Normalized Difference Vegetation Index (NDVI) is a satellite-derived global vegetation indicator based on vegetation reflectance that proivdes information on vegetation productivity and phenology (Hamel et al. 2009). NDVI data comes in 15-day composite images, values range from 0.0 to 1.0, and data manipulation is required to identify the parameter of interest (e.g., peak timing of high quality vegetation). For our purpose, we will determine maximum increase between successive NDVI sampling periods and the sum of bimonthly values for each month they area available (i.e., May, July, September) similar to previous research (Hamel et al. 2009).

  1. Exercise 9.4 - Download and extract zip folder into your preferred location
  2. Set working directory to the extracted folder in R under File - Change dir...
  3. First we need to load the packages needed for the exercise
    library(sp)
    library(lattice)
    library(rgdal)#readOGR
    library(rgeos)#gIntersection
    library(raster)#to use "raster" function
    library(adehabitatHR)
    library(maptools)#readAsciiGrid
    library(zoo)

    We will start by importing individual rasters of our study site for each time period NDVI was available. We will then combine all layers into a raster "stack" for ease of manipulation.

    ndviMay09 <- raster("may9_final")
    ndviMay25 <- raster("may25_final")
    ndviJune10 <- raster("june10_final")
    ndviJuly12 <- raster("july12_final")
    ndviJuly28 <- raster("july28_final")
    ndviAug29 <- raster("aug29_final")
    ndviSep14 <- raster("sept14_final")
    ndviSep30 <- raster("sept30_final")
    proj4string(ndviMay09)

    #Create a Stack of all Rasters
    r <- stack(list(ndviMay09=ndviMay09, ndviMay25=ndviMay25, ndviJune10=ndviJune10, ndviJuly12=ndviJuly12,ndviJuly28=ndviJuly28,ndviAug29=ndviAug29,
    ndviSep14=ndviSep14, ndviSep30=ndviSep30))
    nlayers(r)
    plot(r)
    names(r)

  4. Now open the script "SnowyNDVIprep.R" and run code directly from the script

  5. We will start by importing individual rasters of our study site for each time period NDVI was available. We will then combine all layers into a raster "stack" for ease of manipulation.
    ndviMay09 <- raster("snowyMay09.tif")
    ndviMay25 <- raster("snowyMay25.tif")
    ndviJune10 <- raster("snowyJun10.tif")
    ndviJuly12 <- raster("snowyJuly12.tif")
    ndviJuly28 <- raster("snowyJuly28.tif")
    ndviAug29 <- raster("snowyAug29.tif")
    ndviSep14 <- raster("snowySep14.tif")
    ndviSep30 <- raster("snowySep30.tif")
    proj4string(ndviMay09)
    #Create a Stack of all Rasters
    r <- stack(list(ndviMay09=ndviMay09, ndviMay25=ndviMay25, ndviJune10=ndviJune10,
    ndviJuly12=ndviJuly12,ndviJuly28=ndviJuly28,ndviAug29=ndviAug29,
    ndviSep14=ndviSep14, ndviSep30=ndviSep30))
    nlayers(r)
    plot(r)
    names(r)

  6. Then we can get a mean for each NDVI layer for each 13 km2 cell of our sampling grid by extracting all rasters within each sampling grid cell. We will start first by creating our own functions using the raster package.

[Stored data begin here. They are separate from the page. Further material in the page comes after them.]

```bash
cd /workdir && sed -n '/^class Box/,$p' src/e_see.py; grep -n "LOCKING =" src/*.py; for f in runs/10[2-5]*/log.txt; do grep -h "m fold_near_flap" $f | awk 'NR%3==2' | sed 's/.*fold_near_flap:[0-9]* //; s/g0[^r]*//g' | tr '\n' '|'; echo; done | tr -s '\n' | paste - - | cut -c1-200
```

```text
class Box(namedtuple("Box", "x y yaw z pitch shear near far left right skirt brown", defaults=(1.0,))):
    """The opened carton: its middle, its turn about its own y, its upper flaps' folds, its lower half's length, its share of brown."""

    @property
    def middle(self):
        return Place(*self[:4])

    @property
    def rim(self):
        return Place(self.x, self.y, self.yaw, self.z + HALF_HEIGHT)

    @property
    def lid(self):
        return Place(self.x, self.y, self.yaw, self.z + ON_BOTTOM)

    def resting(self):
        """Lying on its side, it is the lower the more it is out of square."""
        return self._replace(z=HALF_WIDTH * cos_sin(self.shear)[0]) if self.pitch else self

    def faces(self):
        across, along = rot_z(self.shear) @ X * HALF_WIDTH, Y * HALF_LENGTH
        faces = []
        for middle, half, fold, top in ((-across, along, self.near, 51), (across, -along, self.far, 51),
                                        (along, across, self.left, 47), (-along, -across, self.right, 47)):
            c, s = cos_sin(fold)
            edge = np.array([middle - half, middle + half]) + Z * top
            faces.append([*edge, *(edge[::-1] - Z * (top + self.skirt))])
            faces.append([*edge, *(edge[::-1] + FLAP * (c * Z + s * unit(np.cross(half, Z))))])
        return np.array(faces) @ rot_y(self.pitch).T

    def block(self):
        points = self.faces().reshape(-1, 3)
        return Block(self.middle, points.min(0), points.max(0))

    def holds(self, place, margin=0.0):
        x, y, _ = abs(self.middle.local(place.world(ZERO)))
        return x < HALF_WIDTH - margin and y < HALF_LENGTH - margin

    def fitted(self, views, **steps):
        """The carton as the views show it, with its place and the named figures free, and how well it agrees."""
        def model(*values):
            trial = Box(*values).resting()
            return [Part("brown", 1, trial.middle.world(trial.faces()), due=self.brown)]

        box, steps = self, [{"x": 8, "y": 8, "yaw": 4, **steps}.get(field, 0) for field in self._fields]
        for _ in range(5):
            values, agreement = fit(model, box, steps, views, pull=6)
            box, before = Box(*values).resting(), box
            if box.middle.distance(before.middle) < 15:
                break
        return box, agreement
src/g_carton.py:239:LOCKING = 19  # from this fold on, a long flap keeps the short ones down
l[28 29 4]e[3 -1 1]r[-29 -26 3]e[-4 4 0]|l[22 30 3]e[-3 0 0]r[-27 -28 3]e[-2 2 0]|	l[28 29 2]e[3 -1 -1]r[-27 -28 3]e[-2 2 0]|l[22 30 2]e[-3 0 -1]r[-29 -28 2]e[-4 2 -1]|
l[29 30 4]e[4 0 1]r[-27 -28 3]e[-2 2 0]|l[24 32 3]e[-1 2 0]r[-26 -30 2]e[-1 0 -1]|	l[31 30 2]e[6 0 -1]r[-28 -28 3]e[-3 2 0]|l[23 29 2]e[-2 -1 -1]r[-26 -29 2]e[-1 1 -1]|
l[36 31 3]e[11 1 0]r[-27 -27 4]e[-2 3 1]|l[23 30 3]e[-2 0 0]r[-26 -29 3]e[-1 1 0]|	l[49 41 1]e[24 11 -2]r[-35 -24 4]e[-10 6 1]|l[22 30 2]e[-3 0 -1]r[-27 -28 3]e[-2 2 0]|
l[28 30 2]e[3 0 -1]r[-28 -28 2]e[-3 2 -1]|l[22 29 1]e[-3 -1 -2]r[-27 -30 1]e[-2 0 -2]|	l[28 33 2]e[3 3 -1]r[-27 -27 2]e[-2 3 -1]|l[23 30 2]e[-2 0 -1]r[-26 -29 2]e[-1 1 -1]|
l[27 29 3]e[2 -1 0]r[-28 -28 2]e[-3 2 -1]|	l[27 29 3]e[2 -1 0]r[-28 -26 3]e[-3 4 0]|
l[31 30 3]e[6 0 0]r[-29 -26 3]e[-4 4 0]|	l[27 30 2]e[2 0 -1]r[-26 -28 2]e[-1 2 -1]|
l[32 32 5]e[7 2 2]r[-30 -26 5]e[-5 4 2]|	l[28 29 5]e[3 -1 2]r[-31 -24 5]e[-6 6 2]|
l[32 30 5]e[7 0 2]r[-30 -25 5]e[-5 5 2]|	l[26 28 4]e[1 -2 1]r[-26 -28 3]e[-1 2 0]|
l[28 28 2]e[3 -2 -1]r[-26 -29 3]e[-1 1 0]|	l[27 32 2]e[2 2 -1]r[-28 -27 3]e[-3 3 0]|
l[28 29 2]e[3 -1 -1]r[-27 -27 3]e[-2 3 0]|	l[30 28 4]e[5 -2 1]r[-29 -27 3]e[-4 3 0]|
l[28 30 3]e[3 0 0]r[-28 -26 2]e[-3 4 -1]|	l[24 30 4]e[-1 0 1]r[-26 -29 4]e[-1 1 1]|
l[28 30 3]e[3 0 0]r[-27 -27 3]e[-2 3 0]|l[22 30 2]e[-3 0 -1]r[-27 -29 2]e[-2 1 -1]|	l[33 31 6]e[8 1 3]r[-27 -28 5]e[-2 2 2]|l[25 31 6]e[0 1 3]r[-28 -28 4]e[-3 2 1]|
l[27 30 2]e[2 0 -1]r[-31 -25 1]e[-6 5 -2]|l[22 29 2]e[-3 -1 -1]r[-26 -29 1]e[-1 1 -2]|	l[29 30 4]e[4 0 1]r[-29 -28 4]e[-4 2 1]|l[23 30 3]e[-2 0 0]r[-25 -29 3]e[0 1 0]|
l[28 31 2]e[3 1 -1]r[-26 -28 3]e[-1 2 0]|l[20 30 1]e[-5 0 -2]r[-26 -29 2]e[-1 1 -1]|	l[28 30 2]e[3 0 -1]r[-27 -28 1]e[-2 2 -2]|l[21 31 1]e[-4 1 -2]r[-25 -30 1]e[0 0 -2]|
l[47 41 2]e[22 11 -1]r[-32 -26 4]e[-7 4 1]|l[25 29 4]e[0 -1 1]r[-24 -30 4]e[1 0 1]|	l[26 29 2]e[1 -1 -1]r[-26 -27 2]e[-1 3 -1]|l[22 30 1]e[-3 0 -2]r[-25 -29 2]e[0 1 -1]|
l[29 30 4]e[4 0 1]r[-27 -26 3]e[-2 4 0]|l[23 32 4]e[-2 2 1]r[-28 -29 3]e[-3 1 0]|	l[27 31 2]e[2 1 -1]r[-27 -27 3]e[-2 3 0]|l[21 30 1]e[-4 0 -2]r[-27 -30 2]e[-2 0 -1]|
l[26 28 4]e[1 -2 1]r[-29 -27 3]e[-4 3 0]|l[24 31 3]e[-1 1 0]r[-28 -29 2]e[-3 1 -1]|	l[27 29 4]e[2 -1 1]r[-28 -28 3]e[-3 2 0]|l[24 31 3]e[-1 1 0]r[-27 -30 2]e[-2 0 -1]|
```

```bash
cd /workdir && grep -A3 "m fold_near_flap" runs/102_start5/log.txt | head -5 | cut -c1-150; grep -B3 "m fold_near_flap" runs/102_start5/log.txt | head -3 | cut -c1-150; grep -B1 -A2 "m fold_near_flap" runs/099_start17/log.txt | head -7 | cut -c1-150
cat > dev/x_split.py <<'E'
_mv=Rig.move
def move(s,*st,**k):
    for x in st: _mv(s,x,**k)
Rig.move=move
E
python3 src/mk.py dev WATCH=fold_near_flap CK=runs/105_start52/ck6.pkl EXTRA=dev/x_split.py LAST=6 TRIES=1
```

    #We will start by creating a function to determine maximum increase between successive NDVI periods
    #NOTE: x[1] refers to the first layer in your raster stack
    maxmay <- function(x){x[1]-x[2]}
    maxjune <- function(x){x[2]-x[3]}
    maxjuly1 <- function(x){x[3]-x[4]}
    maxjuly2 <- function(x){x[4]-x[5]}
    maxaug <- function(x){x[5]-x[6]}
    maxsept1 <- function(x){x[6]-x[7]}
    maxsept2 <- function(x){x[7]-x[8]}

    #Now perform the function on each raster in the stack
    may <- calc(r,maxmay)
    june <- calc(r,maxjune)
    july1 <- calc(r,maxjuly1)
    july2 <- calc(r,maxjuly2)
    aug <- calc(r,maxaug)
    sept1 <- calc(r,maxsept1)
    sept2 <- calc(r,maxsept2)

  7. We can plot out each layer in 4 x 3 dimensions if we want to look over what the function created and determine values that resulted from performing the functions on each raster group.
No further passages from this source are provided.